Fusing GFP to the Carboxy Terminus of Your Favorite Protein

Design oligonucleotide primers for polymerase chain reaction (PCR)

The same primers used for the pFA6a plasmid can be used for pDH3 and pDH5. See Wach et al., Yeast Vol. 13: 1065–1075 (1997) for a discussion of primer selection.
We typically use ~60 mer PAGE-purified oligos with ~40 bp homology to the gene of interest.

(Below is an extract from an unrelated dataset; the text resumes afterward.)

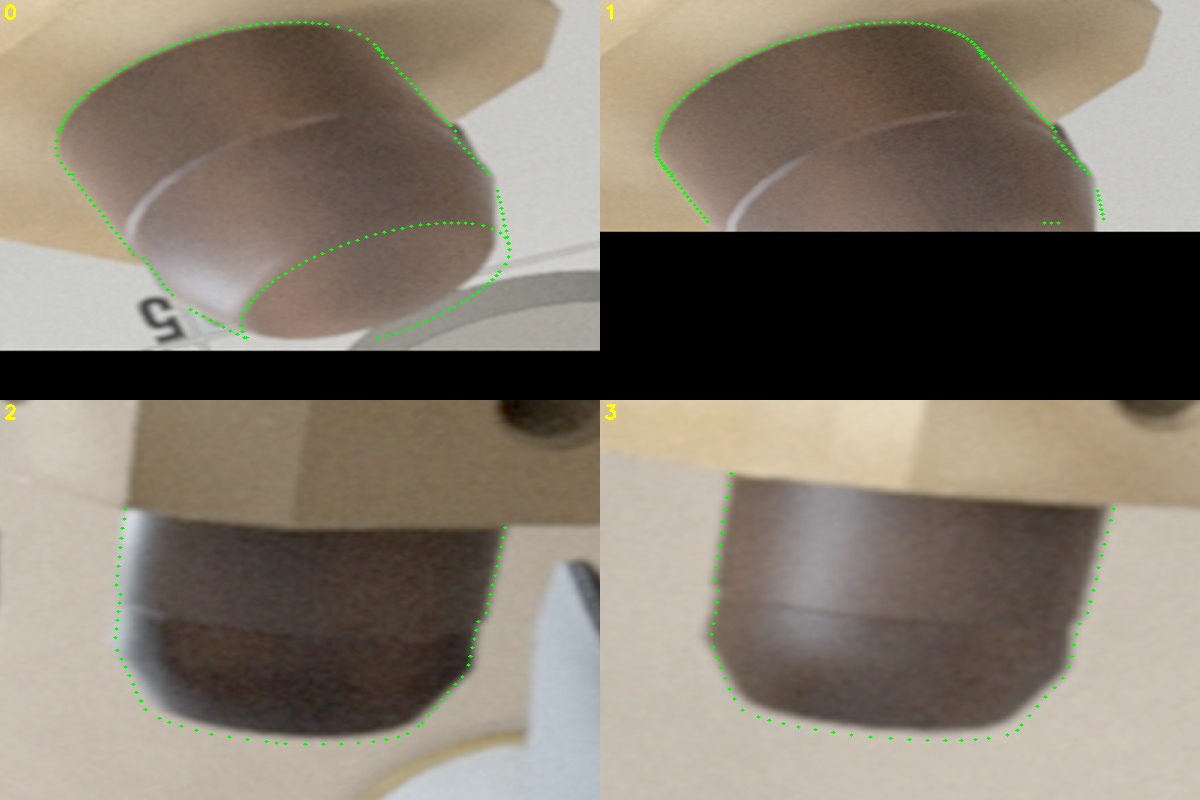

Forward primer: (5' to 3'):

(~40 bp upstream of stop codon)-GGTCGACGGATCCCCGGG

Reverse primer: (5' to 3' bottom strand):

(~40 bp downstream of stop codon)-ATCGATGAATTCGAGCTCG

Amplify the integration cassette from the plasmid


A polymerase with relatively high fidelity and high activity is necessary. The Roche Expand Long Template PCR system has worked well for us. The following protocol assumes use of the Expand system.
We find it helps to linearize the plasmid with NotI before using it as a template for PCR. Only a 15 minute digestion is necessary.
For a 50 µl of PCR reaction, make two solutions:

Solution 1:

Reagent Volume (µl)
75 ng/µl linearized plasmid 1
100 pmole/µl forward primer 0.5
100 pmole/µl reverse primer 0.5
2.5 mM dNTP ( 2.5 mM each ) 10
dH2O 13

Solution 2:

Reagent Volume (µl)
Buffer #3 (provided) 5
Expand polymerase mix 0.75
dH2O 19.25
Mix solutions well individually. Combine and mix well again.
Run using the following PCR conditions:
  • 94°C for 2 minutes
  • 92°C for 10 seconds
  • 50°C for 30 seconds
  • 68°C for 4 minutes
Repeat previous three steps 9 times. Then,
  • 92°C for 10 seconds
  • 50°C for 30 seconds
  • 68°C for 4 minutes + 20 seconds per cycle
Repeat previous three steps 18 times. Then,
  • 68°C for 7 minutes
  • 4°C indefinitely
Run 5 µL on gel to confirm PCR reaction.

Transform yeast with the cassette

  1. Grow a 10 ml culture of diploid cells to ~90 Klett units (mid-log phase). This is enough for two transformations. Scale up as necessary.
  2. Pellet cells at 4°C at 5,000 x g for 5 minutes. Decant supernatant.
  3. Wash cells with 5 ml of dH2O.
  4. Resuspend cells in 100 µl of 100 mM lithium acetate (LiOAc).
  5. Transfer to two Eppendorf tubes.
  6. During cell preparation, boil sheared salmon sperm carrier DNA for 5 min and then place on ice for at least 2 minutes.
  7. Pellet cells in microfuge for 15 sec. Decant supernatant.
  8. Add IN THIS ORDER to one tube:
    1. 240 µl of 50% PEG (mol. wt. 3350)
    2. 36 µl of 1.0 M LiOAc
    3. 25 µl of salmon sperm carrier DNA (10 mg/ml stock solution)
    4. 45 µl of cassette (from PCR reaction above)
  9. Mix. Place in 30°C rotator and leave for 45 minutes.
  10. Heat shock in 42°C water bath for 25 minutes.
  11. Pellet at 6,000 x g for 1 minute.
  12. Resuspend in 100 µl of dH2O
  13. Plate mix on 2 YPD plates and incubate at 30°C overnight.
  14. Replica plate to the appropriate selective medium (YPD G418 or SD -his) the following day.
  15. After 2 days at 30°C, pick large colonies and streak for single colonies on selective medium.
NOTE: If transformation efficiency is low, try doubling the amount of carrier DNA or replacing your stock. In our experience, the carrier DNA is crucial for efficient transformation.
Finally one should confirm the correct integration by PCR.